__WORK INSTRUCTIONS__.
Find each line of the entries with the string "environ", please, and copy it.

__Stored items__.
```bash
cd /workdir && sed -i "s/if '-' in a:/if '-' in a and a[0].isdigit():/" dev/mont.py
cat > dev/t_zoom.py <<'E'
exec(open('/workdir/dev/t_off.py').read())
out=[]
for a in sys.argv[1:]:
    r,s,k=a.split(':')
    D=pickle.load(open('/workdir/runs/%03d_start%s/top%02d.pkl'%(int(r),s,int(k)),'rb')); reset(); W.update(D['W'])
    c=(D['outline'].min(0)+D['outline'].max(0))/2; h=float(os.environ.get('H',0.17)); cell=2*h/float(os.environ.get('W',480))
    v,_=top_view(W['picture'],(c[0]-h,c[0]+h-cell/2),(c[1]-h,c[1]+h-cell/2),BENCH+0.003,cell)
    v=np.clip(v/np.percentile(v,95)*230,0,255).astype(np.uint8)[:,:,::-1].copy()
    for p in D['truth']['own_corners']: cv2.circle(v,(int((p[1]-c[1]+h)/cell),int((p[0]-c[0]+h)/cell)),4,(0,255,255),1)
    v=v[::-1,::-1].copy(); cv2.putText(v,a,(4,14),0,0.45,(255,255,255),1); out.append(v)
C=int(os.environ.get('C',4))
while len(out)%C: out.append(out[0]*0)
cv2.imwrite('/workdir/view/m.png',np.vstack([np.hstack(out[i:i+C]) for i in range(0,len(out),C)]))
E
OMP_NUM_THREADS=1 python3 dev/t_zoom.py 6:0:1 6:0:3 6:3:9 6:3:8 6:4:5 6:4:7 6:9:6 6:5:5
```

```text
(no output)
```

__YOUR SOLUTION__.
    c=(D['outline'].min(0)+D['outline'].max(0))/2; h=float(os.environ.get('H',0.17)); cell=2*h/float(os.environ.get('W',480))
C=int(os.environ.get('C',4))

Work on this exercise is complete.